A breathy laugh escapes me: ‘Toodles.' And I'm past her. Easy as that, a little ladies room revelation, to hold my fears up to the light: and then go past them. I am past them. Cassie Fortescue is no one. A phantom fear. A puff of smoke. She disappears.

I go back down the hall and into the Jazz Room where the smells are just smells somehow now too, the smell of people. Just people, having fun, all singing a song with that Arthur Spence ringleading them, a risqué burlesque. ‘Ta-ra-ra boom de ay! Ta-ra-ra boom de ay!' they chorus and clap in time. All of the lewd jokes go over my head, but I know some of the words, and I don't know where from: ‘Though fond of fun I'm never rude. Though not too bad I'm not too good.' And I start laughing with the crowd, finally, at last. ‘A queen of swell society as freely gay as gay can be . . .' They roar at that and I stand at the back of the room and I laugh: loud and freely. Not quite gay; but it's not so bad.

It's five past nine now and there's no hold on the liquor either. One rule for the rich and one rule for the poor; I know the contradiction well, but I've never seen it demonstrated quite so flagrantly as this before. I clap along with the next song too, but as I do I fancy I see Eoghan O'Keenan again, shoulderline on the edge of the empty dancefloor in that white tux, and I dismiss him as quickly again: there will be no white tuxedos this side of the stage in the Merrick any more than there'll be a liquor raid. No riffraff in this place, private club, members only, do what you like here and do it till dawn. For a price.

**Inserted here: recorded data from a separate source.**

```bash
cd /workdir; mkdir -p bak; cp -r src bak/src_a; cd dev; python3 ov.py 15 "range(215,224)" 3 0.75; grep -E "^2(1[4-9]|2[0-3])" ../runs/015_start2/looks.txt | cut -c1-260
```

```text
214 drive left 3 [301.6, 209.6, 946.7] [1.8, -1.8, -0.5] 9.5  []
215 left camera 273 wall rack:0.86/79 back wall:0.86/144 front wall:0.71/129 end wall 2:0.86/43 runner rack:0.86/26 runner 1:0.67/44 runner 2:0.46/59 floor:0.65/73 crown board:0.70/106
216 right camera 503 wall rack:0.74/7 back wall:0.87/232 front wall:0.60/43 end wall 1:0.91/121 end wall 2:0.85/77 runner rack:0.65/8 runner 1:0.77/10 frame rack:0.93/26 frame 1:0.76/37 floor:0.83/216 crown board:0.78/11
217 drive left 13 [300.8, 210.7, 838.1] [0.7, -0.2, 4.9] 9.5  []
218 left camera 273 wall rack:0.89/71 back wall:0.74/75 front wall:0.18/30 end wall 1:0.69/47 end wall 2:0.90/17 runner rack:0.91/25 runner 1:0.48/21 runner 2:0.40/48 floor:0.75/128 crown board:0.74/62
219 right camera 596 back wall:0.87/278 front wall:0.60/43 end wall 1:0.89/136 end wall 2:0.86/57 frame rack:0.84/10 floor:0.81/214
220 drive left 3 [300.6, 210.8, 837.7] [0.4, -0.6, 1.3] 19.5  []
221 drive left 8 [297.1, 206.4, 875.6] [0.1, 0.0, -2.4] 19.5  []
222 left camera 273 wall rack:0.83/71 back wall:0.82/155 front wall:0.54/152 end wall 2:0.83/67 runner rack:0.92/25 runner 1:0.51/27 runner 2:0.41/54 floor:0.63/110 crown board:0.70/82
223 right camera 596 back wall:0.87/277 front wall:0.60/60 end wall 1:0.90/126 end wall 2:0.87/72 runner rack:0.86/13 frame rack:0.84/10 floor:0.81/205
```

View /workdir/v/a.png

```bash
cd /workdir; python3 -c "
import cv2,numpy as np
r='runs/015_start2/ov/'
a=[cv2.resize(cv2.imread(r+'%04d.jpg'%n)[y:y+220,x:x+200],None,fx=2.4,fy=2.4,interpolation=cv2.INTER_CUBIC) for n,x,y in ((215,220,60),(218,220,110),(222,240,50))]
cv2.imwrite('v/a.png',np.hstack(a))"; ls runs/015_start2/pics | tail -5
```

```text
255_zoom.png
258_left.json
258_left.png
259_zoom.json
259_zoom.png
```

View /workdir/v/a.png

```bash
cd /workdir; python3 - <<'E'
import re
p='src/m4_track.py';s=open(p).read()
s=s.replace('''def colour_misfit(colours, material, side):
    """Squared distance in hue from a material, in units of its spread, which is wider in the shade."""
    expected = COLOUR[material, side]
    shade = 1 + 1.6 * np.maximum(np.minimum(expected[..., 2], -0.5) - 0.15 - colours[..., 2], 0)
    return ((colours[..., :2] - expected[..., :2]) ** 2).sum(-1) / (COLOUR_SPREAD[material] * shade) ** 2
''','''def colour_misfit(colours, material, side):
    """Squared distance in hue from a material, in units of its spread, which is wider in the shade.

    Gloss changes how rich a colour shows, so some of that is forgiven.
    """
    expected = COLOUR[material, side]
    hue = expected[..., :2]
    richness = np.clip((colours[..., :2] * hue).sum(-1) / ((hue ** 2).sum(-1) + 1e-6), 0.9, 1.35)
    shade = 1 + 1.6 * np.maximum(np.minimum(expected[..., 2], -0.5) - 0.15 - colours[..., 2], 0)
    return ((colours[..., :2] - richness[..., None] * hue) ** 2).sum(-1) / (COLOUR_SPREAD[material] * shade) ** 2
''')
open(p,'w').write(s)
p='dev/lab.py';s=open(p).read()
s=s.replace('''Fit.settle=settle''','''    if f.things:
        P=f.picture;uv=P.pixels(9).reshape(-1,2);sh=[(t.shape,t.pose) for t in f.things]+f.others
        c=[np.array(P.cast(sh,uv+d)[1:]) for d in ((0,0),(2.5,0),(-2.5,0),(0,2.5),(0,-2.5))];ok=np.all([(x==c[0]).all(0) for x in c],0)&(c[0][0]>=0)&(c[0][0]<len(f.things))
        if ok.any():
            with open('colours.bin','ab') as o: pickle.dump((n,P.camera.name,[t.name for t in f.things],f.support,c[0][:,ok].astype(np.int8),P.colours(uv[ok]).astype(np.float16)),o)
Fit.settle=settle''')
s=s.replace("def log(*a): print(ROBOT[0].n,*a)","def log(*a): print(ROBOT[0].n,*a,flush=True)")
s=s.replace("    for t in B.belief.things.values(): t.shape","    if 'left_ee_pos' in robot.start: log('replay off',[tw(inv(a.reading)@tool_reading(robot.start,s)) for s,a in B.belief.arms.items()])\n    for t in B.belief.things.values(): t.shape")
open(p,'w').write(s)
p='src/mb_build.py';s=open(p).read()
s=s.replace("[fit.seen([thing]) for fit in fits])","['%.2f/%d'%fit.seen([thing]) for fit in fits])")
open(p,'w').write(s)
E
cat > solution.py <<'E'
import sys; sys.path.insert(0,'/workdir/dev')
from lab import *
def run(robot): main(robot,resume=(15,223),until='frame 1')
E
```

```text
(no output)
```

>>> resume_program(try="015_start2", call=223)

There's a round of applause, a shuffling of chairs, a clarinet soars up through the thick smoky air. Mother and Bart Harley stand to take the floor. To ‘Blue Heaven'. Of course: well, it is the song of the year, after all. I laugh again, to myself, as I watch them step into a foxtrot. And I see that Bart Harley is not a fabulous dancer: stiff-gaited and a little hesitant on his feet, he is, but then no one's perfect, are they?

And Warwick Bloxom is beside me as the tempo changes again: ‘Miss Greene, would you care to dance?'

Yo

‘
T
here's a bit of dry rot at the back of the kitchen here.' Mr Adams is showing me a hole in the floor Ag could hide in if she had to, but I'm not bothered about it. The place is still a palace to me. A stone cottage of three rooms, a bed, a sofa and a kitchen, all older and damper and colder than anything in the Neighbourhood, and it's nothing less than perfect. It's got the gas on for light, and a good-looking fuel stove in the hearth here – a proper range type of stove.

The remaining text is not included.